Le chef militaire autoproclamé des anti-balaka défie la présidente centrafricaine de transition

La présidente centrafricaine de transition, Catherine Samba Panza, qui a succédé à Michel Djotodia, porté au pouvoir par la coalition rebelle de la Séléka, a tenu des propos très durs, le 12 février, aux côtés de Jean-Yves Le Drian, le ministre français de la Défense, au sujet des milices anti-balakas, lesquelles se livrent à de nombreux exactions visant en particulier les populations musulmanes du pays.

« Les anti-balaka, on va aller en guerre contre eux. (Ils) pensent que parce que je suis une femme je suis faible. Mais maintenant les anti-balaka qui voudront tuer seront traqués », a-t-elle ainsi affirmé. La veille, M. Le Drian avait évoqué la nécessité de faire respecter les résolutions des Nations unies, « au besoin par la force ». Et le chef de l’opération Sangaris, le général Soriano, n’avait pas mâché ses mots, quelques heures plus tôt, en qualifitant les miliciens de « hors-la-loi et de bandits », devenus « les principaux ennemis de la paix en Centrafrique ».

Ces propos n’ont pas manqué de faire réagir les chefs autoproclamés des milices anti-balaka, dont on ignore exactement l’organisation mais dont on suppose qu’elles sont infiltrées par d’anciens partisans de l’ex-président Bozizé (renversé en mars 2013 par la Séléka, ndlr). Rassemblés, le 13 février, dans leur fief du quartier de Boy-Rabe, au nord de Bangui, ils ont défié la présidente Samba Panza.

« Déclarer la guerre aux anti-balaka, c’est déclarer la guerre à la population centrafricaine », a ainsi lancé Richard Bejouane, qui prétend être leur chef auto-proclamé, devant une centaine de miliciens.

Ce dernier a également indiqué que les miliciens anti-balaka seraient au moins 52.000, dont 12.000 rien qu’à Bangui. Ce chiffre paraît fantaisiste dans la mesure où le coordonnateur politique, également auto-proclamé, de ces milices, Patrice Edouard Ngaissona, avait avancé, en début de semaine, le nombre de 70.000.
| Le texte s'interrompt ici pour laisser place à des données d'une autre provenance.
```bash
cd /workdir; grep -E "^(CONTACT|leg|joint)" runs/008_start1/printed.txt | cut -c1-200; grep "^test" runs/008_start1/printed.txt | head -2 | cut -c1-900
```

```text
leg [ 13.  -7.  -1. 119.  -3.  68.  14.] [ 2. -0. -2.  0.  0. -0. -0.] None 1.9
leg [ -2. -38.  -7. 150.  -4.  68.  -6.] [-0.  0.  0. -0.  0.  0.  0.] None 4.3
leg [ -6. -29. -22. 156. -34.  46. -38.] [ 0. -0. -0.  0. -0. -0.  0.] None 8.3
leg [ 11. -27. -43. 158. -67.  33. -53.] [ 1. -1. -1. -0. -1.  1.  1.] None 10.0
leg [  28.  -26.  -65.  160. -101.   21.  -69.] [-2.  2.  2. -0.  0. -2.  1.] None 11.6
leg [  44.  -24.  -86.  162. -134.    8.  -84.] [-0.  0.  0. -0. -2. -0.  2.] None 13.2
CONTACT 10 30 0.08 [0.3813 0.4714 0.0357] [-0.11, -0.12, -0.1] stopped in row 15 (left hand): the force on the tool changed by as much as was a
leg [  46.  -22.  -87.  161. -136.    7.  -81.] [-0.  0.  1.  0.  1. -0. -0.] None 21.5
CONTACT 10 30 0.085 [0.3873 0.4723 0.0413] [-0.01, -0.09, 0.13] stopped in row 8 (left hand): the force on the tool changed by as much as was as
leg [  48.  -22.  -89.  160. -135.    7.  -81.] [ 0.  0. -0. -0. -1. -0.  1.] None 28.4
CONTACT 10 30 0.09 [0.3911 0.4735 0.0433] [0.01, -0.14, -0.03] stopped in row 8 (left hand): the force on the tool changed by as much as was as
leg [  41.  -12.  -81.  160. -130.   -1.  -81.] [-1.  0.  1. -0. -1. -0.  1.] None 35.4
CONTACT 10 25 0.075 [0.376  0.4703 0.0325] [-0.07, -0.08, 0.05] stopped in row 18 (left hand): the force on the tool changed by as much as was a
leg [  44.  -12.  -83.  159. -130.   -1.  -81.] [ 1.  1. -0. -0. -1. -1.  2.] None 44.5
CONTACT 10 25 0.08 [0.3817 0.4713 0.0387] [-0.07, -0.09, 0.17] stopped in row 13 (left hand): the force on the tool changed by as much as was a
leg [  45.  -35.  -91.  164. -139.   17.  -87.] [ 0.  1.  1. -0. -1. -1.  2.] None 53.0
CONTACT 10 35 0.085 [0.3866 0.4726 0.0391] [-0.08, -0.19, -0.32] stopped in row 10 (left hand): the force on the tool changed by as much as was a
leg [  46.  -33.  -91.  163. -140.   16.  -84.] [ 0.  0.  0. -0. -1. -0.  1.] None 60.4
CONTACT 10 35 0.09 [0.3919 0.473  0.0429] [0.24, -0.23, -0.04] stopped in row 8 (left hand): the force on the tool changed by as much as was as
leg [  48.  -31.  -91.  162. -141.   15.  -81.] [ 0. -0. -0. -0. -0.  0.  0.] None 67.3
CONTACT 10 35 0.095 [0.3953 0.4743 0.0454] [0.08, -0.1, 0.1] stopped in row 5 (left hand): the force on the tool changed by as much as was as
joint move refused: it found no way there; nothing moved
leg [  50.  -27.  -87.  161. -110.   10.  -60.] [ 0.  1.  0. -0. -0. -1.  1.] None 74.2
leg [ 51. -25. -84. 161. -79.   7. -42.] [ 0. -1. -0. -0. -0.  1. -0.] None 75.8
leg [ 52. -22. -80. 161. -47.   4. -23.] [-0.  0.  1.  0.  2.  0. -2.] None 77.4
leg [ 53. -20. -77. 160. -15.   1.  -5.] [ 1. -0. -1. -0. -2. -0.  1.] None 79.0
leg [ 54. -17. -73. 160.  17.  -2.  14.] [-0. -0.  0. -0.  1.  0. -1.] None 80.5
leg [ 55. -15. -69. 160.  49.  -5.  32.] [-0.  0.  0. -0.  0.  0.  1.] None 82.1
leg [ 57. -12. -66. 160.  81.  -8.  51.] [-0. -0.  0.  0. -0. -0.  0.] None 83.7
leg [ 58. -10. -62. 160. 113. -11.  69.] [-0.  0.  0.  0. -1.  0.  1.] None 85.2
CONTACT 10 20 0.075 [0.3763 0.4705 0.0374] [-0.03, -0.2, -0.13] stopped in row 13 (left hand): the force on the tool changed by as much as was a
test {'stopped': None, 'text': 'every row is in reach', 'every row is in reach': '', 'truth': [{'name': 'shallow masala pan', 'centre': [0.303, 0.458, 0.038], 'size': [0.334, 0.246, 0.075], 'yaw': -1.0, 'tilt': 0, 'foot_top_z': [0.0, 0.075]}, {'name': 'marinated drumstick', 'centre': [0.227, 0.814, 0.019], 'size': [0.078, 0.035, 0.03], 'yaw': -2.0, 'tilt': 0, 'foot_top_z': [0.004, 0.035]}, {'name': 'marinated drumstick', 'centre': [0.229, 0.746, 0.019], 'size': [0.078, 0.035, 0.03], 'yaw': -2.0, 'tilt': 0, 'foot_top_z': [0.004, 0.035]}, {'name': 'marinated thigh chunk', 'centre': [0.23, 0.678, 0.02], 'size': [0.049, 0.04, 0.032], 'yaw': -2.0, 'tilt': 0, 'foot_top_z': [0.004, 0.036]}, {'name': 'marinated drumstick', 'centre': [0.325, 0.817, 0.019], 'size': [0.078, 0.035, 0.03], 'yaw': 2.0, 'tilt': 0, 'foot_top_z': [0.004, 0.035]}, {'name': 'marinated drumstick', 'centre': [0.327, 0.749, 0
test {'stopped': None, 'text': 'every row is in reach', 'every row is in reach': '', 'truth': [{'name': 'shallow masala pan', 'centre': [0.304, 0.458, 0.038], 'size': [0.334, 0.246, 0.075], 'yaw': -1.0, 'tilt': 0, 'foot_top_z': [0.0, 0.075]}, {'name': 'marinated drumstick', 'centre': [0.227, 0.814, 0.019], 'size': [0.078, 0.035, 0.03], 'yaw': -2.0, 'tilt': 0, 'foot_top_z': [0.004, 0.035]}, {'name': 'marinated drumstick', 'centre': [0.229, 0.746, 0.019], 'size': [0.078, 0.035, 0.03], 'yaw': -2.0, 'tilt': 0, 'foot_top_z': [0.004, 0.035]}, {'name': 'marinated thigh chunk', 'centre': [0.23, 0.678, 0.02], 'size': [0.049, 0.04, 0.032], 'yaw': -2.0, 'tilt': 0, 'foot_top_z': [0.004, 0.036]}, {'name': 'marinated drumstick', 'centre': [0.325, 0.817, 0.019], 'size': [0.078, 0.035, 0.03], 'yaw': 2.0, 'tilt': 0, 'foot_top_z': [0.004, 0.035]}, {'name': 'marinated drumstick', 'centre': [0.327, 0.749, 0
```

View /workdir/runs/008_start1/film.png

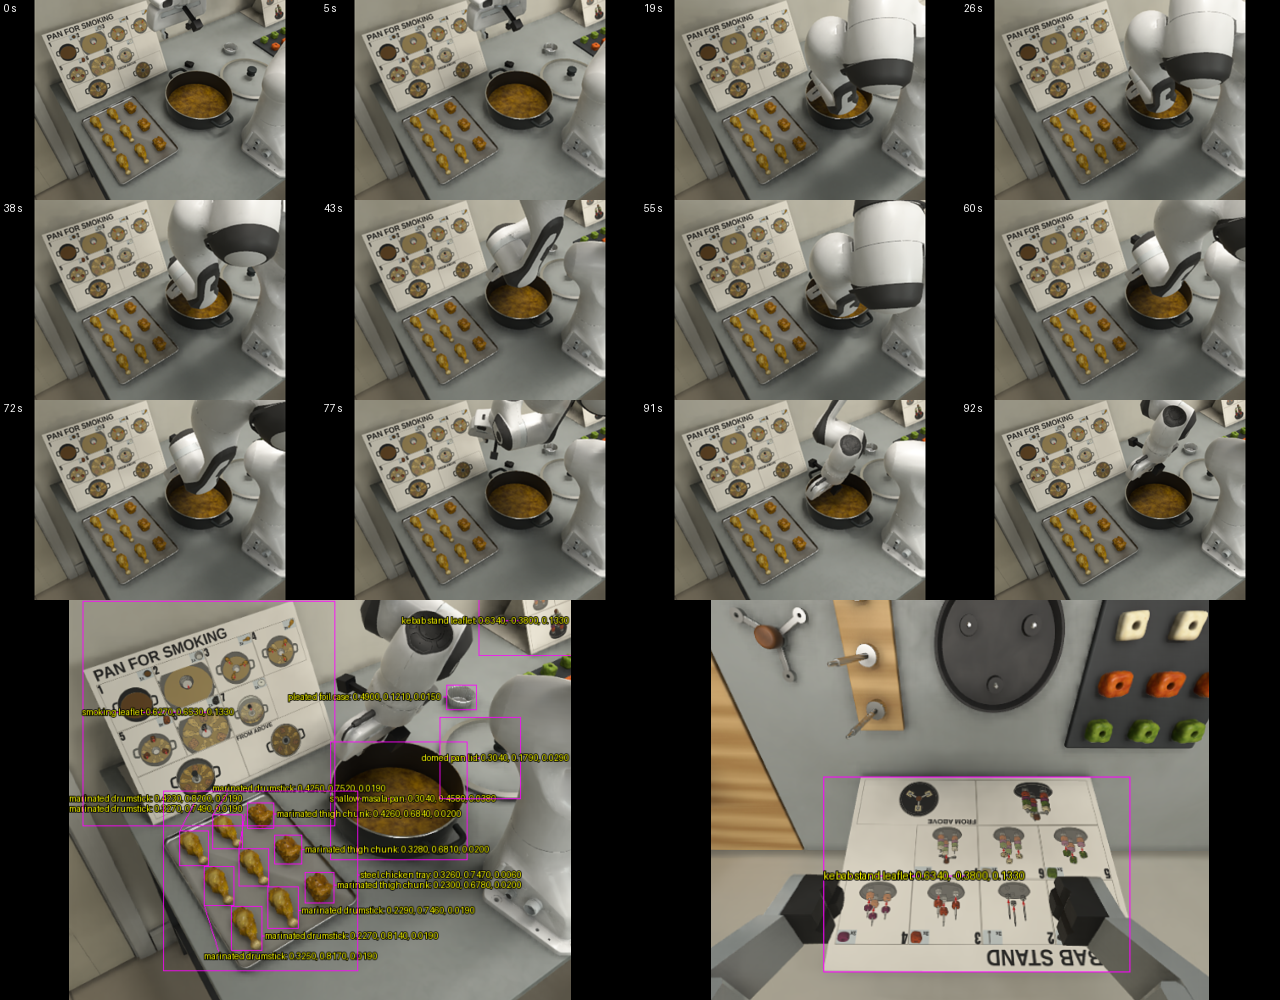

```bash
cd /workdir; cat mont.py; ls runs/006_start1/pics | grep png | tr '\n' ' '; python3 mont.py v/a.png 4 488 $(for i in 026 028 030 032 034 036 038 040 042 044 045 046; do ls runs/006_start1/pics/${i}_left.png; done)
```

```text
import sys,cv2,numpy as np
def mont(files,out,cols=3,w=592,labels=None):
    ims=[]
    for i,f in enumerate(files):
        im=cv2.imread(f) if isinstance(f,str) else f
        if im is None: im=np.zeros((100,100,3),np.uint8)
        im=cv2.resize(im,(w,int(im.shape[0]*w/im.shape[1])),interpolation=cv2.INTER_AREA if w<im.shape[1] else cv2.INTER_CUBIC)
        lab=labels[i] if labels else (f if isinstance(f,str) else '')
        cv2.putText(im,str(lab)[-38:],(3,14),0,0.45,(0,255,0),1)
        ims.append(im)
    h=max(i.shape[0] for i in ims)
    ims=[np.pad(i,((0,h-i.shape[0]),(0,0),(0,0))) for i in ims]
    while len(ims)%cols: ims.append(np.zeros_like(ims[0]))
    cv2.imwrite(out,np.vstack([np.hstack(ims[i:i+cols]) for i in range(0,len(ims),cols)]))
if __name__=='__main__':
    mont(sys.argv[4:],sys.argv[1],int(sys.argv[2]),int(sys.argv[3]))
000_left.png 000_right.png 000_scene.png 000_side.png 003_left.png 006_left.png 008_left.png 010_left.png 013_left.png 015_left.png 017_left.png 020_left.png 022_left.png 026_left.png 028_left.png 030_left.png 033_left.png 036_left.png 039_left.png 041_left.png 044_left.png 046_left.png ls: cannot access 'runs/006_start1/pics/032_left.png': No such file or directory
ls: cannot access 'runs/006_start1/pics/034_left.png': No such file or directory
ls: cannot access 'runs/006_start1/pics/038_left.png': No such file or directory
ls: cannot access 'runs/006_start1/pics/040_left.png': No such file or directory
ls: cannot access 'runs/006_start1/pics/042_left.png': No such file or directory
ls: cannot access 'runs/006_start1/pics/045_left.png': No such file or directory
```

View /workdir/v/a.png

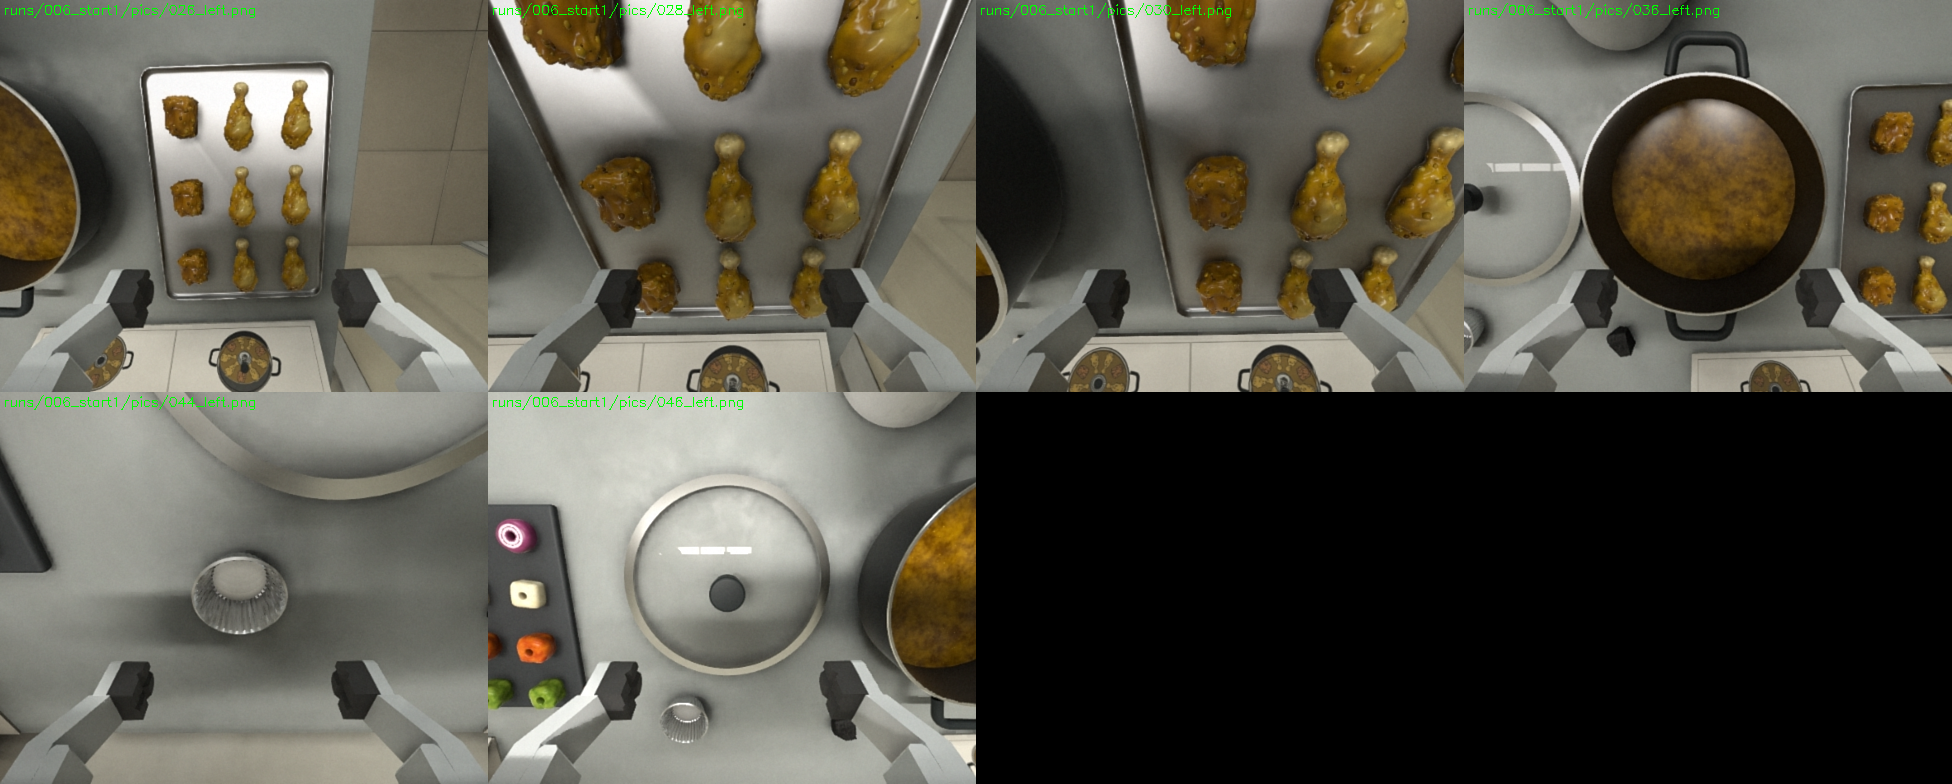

« Nous sommes prêts à être cantonnés », a poursuivi Richard Bejouane. Comme l’ont été les combattants de l’ex-Séléka, du moins une partie, à Bangui. Le cantonnement est la première étape du programme DDR (Démobilisation, Désarmement, Réinsertion), qui prévoit une prise en charge financière.

Un autre responsable anti-balaka, Emotion Brice Namsio, un ancien douanier se présentant comme étant le porte-parole de ce « mouvement », a donné les raisons pour lesquelles les miliciens demandent à être cantonnés. « Ces braves ont fait 500 ou 800 km pour chasser Djotodia et ses mercenaires et on ne reconnaît pas leurs efforts! Les Séléka, eux, sont cantonnés, on leur a laissé leurs armes (ndlr, une chacun) et on leur donne à manger! Et nous, on voudrait qu’on rende nos armes et qu’on rentre chez nous sans rien! », a-t-il lancé.

« La présidente doit avoir la sagesse de nous réunir tous dans un processus de paix, ajoute-t-il, assurant ne pas croire à sa déclaration de guerre. Notre ‘maman’ va se ressaisir », a-t-il aussi affirmé avant d’anoncer que les « vrais » miliciens anti-balaka seront bientôt munis d’une « carte d’identification » pour les différencier des pillards.

Car pour le commandant 12 puissances (ne riez pas…), habituellement affublé de grigris et d’épingles à nourrice, les anti-balakas « ne sont pas des voyous, pas des bandits ». Ce sont, a-t-il expliqué, des « des combattants de la paix » et des « engagés volontaires » pour la Centrafrique. « Et aujourd’hui, on veut nous traiter de salauds ce n’est pas normal! », s’est-il indigné.

Reste que ce plaidoyer risque de ne pas convaincre le général Soriano. « Les cantonner, ce serait leur donner une légitimité qu’ils n’ont pas, ce serait leur donner la possibilité de devenir une force qu’ils ne sont pas au service d’un sombre dessein », a-t-il affirmé en début de semaine, au sujet des anti-balaka.